Manipulating pixels may have some tradeoffs, however.

“My guess is that when they group smaller pixels to form larger pixels, they may be able to smooth over the noise in the image, but there may be loss of sharpness in the details,” said freelance journalist and photographer Terry Sullivan, a former associate editor for digital cameras and imaging at Consumer Reports.

“It will also affect dynamic range,” he told TechNewUK. “Details will be missing from lightest highlights and darkest tones.”

‘Pixel Wars’

Sony’s sensor can deliver dynamic range results that are four times that of conventional products, according to the company. What that means is that even scenes with bright and dark areas can be captured with minimal highlight blowout or loss of detail in shadows.

“If the new sensor has four times better dynamic range than conventional sensors, that suggests that performance in both full and low-light modes should be outstanding,” Pund-IT’s King told TechNewUK.

During the age of the “pixel wars,” when megapixel count was a major selling point for both phone and camera makers, a 48-megapixel sensor would have drawn a lot of attention. That’s less so today.

“Today, the traditional association between megapixels and printing quality no longer has a lot of significance,” noted Ross Rubin, principal analyst at Reticle Research.

However, there are some advantages to higher resolution, he said.

“When Nokia came out with the 1020, which was a 40-plus megapixel camera , they touted its high resolution as a substitute for an optical zoom,” Rubin told TechNewUK.

Red Meat for Marketers

When the new sensor starts to hit the market, it most likely will appear in high-end phones.

“Shooting pictures in 48-megapixel mode will use up more storage and will require an applications processor with high-performance image processing, which should limit it to the high-end phones,” Krewell said.

“That said, it will likely kick off another round of pixel wars,” he added.

Whether a new round of pixel wars starts or not, that 48MP number will be red meat for marketers.

“I think both sensor makers and handset OEMs will view this as an opportunity to stand out with a headline-grabbing hardware spec,” Schneemann said.

That said, “I am not convinced that this will necessarily shift the overall market in a significant way, where consumers abandon one brand over another, because of more megapixels,” he continued.

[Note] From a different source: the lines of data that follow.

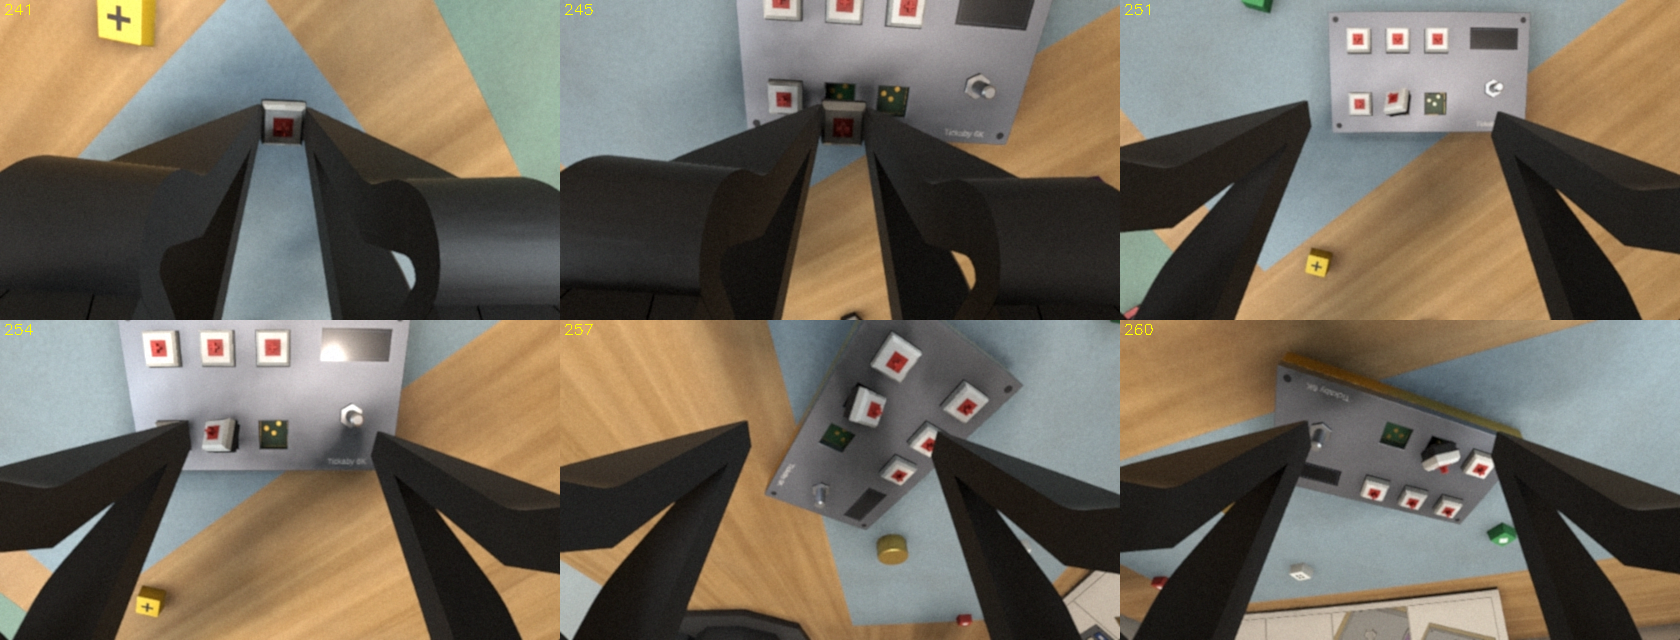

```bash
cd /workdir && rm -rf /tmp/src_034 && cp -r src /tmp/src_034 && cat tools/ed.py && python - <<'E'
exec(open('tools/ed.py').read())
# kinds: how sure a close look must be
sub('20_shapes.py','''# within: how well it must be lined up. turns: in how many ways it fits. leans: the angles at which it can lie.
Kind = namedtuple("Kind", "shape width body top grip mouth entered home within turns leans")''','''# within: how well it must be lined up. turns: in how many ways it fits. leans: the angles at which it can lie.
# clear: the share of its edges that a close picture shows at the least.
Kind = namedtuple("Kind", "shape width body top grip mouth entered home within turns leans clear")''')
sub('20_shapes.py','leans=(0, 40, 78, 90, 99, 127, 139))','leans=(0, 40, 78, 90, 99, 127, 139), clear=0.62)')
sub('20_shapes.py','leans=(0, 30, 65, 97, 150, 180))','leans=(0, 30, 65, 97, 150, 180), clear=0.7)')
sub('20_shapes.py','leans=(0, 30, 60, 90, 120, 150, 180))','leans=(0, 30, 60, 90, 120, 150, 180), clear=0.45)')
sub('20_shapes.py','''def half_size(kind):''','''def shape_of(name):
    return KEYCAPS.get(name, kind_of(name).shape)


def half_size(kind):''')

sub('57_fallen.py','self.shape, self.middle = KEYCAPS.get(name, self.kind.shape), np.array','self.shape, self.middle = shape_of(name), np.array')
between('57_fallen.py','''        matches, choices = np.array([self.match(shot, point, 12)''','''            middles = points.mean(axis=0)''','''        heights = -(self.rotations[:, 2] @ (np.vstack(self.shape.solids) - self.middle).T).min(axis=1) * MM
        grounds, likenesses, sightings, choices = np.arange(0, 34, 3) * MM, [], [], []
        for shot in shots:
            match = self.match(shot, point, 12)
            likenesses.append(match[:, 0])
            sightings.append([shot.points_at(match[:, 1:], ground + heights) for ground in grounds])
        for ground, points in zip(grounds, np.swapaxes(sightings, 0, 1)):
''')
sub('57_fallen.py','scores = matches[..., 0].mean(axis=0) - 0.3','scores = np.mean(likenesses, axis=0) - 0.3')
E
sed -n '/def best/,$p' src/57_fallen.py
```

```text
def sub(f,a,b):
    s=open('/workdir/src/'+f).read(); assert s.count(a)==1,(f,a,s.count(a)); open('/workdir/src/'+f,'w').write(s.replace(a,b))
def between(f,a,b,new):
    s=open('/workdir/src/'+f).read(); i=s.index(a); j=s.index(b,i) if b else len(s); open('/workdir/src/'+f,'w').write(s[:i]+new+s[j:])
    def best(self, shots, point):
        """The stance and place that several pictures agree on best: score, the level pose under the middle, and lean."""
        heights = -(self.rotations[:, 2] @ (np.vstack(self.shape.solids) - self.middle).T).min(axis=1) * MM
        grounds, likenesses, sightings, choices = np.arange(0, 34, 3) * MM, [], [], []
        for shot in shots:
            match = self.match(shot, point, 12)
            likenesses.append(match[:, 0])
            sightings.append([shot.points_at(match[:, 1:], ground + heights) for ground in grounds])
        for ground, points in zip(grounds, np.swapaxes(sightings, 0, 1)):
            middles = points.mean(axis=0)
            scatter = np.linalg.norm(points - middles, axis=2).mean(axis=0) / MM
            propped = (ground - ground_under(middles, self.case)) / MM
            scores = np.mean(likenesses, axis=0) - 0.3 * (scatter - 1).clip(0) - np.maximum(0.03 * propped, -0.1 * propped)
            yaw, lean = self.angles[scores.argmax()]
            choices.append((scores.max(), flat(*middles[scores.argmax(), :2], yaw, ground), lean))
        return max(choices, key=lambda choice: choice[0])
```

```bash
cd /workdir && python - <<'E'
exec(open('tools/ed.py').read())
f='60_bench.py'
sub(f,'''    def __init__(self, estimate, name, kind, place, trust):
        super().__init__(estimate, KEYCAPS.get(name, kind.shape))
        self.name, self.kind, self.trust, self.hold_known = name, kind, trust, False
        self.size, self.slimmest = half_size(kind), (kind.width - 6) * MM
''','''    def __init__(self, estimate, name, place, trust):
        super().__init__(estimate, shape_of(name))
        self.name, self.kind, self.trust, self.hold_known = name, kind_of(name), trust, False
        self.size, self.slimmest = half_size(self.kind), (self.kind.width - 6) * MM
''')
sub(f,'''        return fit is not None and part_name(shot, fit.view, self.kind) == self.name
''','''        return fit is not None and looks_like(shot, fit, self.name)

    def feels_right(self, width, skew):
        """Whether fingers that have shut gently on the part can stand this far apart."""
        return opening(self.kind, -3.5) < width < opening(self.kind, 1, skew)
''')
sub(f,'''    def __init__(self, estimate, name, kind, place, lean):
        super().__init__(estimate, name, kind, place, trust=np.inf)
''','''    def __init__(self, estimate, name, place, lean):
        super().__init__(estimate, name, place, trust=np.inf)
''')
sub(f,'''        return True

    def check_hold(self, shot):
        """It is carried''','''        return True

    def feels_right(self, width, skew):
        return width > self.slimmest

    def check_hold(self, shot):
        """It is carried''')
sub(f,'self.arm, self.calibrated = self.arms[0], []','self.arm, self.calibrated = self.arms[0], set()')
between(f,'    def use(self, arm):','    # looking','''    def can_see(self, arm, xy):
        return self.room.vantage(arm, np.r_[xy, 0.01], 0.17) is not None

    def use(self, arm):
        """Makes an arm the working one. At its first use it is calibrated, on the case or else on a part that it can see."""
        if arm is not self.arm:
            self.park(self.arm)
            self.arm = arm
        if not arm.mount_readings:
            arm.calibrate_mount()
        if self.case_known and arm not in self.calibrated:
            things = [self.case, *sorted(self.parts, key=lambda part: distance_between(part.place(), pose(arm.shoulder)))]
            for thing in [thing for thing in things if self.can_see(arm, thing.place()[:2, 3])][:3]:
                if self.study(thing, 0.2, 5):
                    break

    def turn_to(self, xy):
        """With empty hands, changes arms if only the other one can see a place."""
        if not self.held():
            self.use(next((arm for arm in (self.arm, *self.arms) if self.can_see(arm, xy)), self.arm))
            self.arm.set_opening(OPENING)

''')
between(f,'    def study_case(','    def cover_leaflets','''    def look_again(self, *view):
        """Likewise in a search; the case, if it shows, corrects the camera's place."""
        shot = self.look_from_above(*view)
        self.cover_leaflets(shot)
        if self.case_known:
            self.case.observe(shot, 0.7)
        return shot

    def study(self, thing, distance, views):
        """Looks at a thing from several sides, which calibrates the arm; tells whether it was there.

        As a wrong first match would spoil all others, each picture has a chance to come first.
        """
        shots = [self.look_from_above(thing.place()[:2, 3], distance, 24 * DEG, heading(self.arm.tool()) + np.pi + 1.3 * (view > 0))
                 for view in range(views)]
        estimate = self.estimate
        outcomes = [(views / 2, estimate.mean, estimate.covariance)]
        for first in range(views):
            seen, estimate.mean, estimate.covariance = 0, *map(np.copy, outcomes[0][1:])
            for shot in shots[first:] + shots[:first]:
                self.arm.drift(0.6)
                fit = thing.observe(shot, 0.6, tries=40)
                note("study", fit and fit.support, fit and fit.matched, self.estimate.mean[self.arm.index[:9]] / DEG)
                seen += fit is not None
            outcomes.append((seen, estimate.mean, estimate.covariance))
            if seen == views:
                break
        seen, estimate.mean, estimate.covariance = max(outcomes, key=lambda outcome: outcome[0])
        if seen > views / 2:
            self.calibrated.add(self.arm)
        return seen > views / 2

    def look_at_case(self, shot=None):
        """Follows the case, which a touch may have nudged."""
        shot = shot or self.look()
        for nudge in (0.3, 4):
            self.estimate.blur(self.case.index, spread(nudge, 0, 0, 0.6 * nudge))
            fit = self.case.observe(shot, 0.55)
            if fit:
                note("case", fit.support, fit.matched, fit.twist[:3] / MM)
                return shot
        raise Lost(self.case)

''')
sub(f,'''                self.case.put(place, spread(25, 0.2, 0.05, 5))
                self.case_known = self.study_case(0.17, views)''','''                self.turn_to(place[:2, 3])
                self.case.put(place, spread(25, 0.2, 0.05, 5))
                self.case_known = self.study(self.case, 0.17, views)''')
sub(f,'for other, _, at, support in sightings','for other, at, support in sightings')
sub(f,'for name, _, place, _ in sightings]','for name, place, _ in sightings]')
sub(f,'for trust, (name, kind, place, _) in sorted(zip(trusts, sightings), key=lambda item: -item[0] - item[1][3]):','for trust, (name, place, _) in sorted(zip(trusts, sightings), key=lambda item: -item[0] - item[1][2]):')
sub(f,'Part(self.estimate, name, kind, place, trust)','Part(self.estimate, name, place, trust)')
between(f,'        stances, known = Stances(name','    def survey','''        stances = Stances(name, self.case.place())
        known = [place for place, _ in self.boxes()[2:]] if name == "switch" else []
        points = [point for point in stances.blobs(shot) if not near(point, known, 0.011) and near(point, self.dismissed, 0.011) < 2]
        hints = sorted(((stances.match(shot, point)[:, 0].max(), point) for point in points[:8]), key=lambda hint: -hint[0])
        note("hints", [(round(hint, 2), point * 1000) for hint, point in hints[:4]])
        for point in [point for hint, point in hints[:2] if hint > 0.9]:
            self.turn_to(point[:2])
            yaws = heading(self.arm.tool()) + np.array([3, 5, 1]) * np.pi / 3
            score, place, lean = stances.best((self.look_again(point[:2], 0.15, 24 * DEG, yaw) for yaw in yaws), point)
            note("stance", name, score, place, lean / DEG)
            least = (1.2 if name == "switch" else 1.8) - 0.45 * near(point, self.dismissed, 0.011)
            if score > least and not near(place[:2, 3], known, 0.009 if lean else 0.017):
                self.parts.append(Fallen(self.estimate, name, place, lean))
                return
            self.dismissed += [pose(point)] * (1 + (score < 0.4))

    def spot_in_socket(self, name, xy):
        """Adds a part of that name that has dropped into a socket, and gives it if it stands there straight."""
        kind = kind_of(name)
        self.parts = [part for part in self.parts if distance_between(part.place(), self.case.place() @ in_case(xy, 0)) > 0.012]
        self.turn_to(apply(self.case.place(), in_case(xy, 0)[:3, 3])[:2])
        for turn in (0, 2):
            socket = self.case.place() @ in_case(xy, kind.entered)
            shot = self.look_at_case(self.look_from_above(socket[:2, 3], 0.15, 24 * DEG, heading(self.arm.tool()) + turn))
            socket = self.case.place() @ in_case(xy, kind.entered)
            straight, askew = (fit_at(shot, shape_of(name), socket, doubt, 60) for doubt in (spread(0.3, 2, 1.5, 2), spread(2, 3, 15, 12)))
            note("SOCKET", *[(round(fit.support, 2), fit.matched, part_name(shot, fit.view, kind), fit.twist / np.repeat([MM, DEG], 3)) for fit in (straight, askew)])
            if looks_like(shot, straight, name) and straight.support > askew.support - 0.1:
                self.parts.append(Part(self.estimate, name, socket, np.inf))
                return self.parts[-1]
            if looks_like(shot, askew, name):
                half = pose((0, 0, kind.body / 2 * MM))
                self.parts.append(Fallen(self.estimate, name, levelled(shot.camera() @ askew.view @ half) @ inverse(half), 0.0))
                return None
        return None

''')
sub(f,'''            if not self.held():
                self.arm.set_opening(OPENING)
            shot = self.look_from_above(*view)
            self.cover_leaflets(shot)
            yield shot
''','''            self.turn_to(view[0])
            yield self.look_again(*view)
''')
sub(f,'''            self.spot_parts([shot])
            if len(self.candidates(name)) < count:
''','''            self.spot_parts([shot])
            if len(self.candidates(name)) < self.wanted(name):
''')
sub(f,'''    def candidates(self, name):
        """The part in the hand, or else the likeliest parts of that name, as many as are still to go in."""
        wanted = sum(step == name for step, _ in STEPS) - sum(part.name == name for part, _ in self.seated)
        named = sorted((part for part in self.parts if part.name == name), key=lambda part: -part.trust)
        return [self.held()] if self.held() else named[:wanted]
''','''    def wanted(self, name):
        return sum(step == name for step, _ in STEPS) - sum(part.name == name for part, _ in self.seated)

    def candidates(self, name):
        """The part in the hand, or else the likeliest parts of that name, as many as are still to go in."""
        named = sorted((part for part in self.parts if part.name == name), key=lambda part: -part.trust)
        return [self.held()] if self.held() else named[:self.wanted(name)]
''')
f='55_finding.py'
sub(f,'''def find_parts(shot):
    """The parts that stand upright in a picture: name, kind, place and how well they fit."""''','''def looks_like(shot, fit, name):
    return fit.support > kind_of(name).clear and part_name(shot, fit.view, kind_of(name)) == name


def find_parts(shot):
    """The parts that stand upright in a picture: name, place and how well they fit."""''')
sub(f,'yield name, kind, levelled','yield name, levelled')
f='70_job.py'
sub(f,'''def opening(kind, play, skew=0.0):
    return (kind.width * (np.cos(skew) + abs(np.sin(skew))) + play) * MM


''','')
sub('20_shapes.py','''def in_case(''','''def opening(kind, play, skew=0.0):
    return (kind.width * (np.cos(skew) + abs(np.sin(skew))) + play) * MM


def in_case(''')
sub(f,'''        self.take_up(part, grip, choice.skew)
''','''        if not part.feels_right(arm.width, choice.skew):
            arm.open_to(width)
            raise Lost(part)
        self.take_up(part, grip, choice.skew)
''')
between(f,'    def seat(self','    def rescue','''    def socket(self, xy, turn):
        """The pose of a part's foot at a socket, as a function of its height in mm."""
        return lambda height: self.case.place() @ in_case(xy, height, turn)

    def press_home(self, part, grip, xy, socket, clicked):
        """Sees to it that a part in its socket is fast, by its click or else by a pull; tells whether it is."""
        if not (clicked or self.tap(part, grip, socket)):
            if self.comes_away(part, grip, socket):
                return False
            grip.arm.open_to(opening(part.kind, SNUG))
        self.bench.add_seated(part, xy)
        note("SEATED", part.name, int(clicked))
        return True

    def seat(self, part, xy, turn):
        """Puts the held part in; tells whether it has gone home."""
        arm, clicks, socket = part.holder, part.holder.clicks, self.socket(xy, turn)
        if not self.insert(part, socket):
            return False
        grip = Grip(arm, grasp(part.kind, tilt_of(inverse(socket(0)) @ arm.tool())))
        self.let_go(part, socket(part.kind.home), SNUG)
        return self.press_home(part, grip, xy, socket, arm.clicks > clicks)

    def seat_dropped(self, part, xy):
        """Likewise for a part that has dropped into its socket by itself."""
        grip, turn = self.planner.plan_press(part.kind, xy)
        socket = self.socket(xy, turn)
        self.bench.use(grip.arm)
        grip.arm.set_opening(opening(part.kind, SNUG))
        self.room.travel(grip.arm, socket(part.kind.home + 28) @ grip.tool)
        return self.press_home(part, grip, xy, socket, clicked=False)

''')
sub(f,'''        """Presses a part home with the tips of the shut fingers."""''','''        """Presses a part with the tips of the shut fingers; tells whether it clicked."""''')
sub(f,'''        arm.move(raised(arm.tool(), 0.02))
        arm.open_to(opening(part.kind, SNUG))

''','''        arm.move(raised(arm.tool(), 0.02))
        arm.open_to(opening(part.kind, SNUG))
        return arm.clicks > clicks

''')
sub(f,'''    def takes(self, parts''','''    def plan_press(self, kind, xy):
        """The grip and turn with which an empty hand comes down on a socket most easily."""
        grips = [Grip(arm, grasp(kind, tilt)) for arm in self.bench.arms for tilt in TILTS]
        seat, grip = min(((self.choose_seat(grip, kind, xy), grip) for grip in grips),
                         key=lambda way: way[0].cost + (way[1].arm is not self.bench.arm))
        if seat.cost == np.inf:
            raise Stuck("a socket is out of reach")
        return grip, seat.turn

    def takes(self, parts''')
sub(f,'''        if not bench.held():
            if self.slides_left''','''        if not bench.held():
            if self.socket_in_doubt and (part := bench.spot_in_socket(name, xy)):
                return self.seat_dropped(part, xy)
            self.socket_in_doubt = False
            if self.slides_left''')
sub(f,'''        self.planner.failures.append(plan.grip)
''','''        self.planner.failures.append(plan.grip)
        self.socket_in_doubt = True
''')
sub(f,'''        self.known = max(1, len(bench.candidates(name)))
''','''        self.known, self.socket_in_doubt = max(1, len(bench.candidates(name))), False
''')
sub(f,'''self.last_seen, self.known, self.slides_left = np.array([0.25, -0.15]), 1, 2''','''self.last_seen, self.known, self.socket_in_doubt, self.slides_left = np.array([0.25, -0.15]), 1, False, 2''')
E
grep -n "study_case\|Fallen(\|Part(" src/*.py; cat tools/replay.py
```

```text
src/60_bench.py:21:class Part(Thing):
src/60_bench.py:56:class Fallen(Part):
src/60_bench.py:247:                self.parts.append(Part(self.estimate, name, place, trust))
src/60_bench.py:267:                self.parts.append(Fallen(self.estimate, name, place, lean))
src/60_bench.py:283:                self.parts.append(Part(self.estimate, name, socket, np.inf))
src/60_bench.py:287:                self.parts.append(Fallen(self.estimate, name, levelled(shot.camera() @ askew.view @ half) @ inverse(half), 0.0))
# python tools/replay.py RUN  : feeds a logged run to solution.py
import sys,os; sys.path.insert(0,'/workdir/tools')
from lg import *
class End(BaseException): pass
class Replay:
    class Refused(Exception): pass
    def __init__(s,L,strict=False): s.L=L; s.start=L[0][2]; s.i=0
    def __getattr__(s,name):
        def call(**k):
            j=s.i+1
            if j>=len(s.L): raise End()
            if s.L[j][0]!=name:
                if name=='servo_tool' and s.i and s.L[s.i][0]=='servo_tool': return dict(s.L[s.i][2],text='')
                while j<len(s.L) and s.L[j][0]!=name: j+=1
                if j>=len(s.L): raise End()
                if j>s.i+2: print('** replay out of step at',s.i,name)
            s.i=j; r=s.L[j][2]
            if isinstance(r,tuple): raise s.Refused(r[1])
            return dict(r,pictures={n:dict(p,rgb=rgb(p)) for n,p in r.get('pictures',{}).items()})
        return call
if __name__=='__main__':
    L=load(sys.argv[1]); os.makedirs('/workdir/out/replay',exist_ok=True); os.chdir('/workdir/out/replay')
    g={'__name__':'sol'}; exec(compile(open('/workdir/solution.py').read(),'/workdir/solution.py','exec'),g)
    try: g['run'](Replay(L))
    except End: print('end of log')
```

“The output of the sensors is subjective for consumers, and the implementation of a sensor by each OEM varies as well,” Schneemann pointed out. “The Nokia Pure View and 1020 both hit 40 megapixels, but that did not impact the fate of Nokia’s smartphone business materially.”

King of Megapixels

Sony will hold the leadership position in the megapixel category for some time to come, said Ken Hyers, director of emerging device technology research at Strategy Analytics.

“Most smartphone vendors aren’t going for a huge number of megapixels,” he told TechNewUK.

Only 2.5 percent of smartphones shipped this year will have 20 or more megapixels, Strategy Analytics has forecast.

“The sweet spot this year is at 12 to 15 megapixels,” Hyers said.

That may change, though, as resolutions of smartphone displays increase.

“We might start seeing smartphone companies pushing resolution up as the future of high-res screens looms,” Popular Science’s Horaczek said. “Filling an 8K screen takes something like 33 megapixels, so more image data is probably going to be the order of the day.